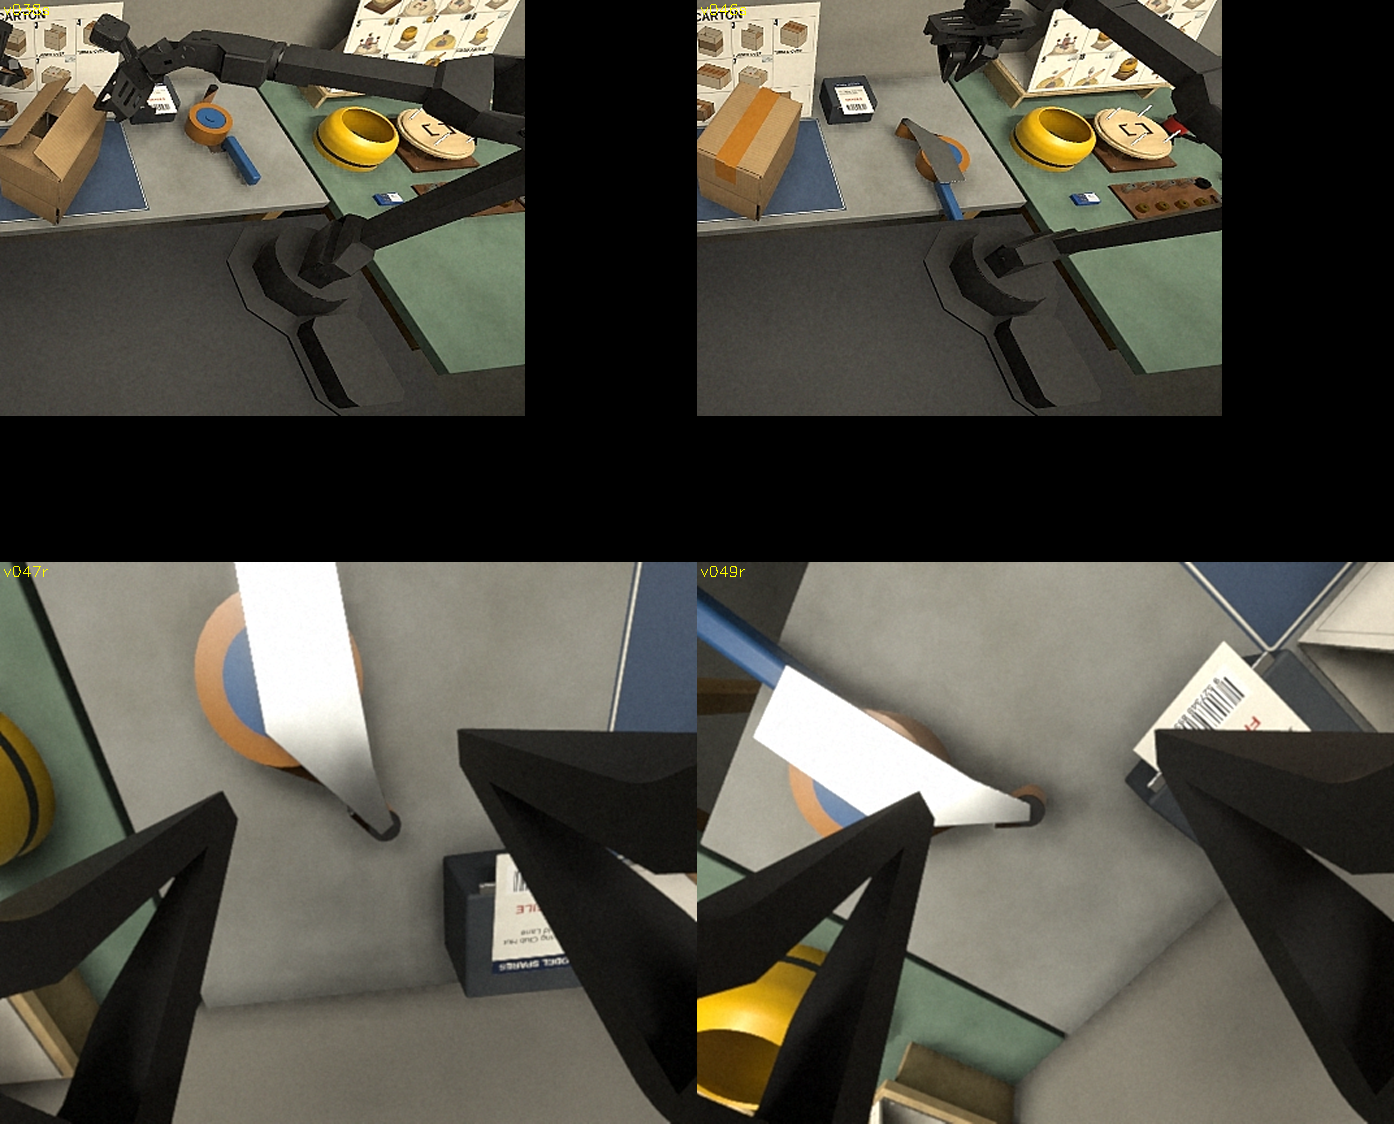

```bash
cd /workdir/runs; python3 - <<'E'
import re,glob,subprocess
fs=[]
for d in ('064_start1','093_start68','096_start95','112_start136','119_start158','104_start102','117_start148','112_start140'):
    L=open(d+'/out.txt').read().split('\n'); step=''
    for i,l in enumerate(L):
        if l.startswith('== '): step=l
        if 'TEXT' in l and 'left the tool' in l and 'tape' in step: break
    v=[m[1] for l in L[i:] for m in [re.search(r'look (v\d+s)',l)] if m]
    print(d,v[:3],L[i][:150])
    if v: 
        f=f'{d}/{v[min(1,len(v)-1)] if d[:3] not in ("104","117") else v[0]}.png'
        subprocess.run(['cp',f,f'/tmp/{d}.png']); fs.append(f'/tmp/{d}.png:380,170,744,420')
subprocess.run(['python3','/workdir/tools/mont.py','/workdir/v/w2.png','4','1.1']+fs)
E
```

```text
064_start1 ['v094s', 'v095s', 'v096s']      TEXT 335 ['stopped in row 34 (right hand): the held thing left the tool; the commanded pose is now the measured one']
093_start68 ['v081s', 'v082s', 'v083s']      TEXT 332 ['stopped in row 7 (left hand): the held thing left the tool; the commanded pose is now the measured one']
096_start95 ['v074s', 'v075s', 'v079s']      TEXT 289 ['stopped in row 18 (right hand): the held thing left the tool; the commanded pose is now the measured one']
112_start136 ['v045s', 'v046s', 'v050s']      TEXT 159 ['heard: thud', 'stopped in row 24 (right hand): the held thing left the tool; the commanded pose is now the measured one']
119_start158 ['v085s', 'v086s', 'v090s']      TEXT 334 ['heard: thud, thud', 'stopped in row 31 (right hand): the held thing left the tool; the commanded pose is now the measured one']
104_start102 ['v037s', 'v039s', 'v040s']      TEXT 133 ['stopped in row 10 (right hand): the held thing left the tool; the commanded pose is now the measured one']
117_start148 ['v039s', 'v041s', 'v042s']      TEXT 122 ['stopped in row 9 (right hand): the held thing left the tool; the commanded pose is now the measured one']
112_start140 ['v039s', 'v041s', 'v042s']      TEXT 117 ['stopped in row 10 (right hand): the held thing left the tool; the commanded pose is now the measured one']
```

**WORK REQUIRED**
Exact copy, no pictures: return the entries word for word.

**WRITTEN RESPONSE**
```bash
cd /workdir/runs; python3 - <<'E'
import re,glob,subprocess
fs=[]
for d in ('064_start1','093_start68','096_start95','112_start136','119_start158','104_start102','117_start148','112_start140'):
    L=open(d+'/out.txt').read().split('\n'); step=''
    for i,l in enumerate(L):
        if l.startswith('== '): step=l
        if 'TEXT' in l and 'left the tool' in l and 'tape' in step: break
    v=[m[1] for l in L[i:] for m in [re.search(r'look (v\d+s)',l)] if m]
    print(d,v[:3],L[i][:150])
    if v: 
        f=f'{d}/{v[min(1,len(v)-1)] if d[:3] not in ("104","117") else v[0]}.png'
        subprocess.run(['cp',f,f'/tmp/{d}.png']); fs.append(f'/tmp/{d}.png:380,170,744,420')
subprocess.run(['python3','/workdir/tools/mont.py','/workdir/v/w2.png','4','1.1']+fs)
E
```

```text
064_start1 ['v094s', 'v095s', 'v096s']      TEXT 335 ['stopped in row 34 (right hand): the held thing left the tool; the commanded pose is now the measured one']
093_start68 ['v081s', 'v082s', 'v083s']      TEXT 332 ['stopped in row 7 (left hand): the held thing left the tool; the commanded pose is now the measured one']
096_start95 ['v074s', 'v075s', 'v079s']      TEXT 289 ['stopped in row 18 (right hand): the held thing left the tool; the commanded pose is now the measured one']
112_start136 ['v045s', 'v046s', 'v050s']      TEXT 159 ['heard: thud', 'stopped in row 24 (right hand): the held thing left the tool; the commanded pose is now the measured one']
119_start158 ['v085s', 'v086s', 'v090s']      TEXT 334 ['heard: thud, thud', 'stopped in row 31 (right hand): the held thing left the tool; the commanded pose is now the measured one']
104_start102 ['v037s', 'v039s', 'v040s']      TEXT 133 ['stopped in row 10 (right hand): the held thing left the tool; the commanded pose is now the measured one']
117_start148 ['v039s', 'v041s', 'v042s']      TEXT 122 ['stopped in row 9 (right hand): the held thing left the tool; the commanded pose is now the measured one']
112_start140 ['v039s', 'v041s', 'v042s']      TEXT 117 ['stopped in row 10 (right hand): the held thing left the tool; the commanded pose is now the measured one']
```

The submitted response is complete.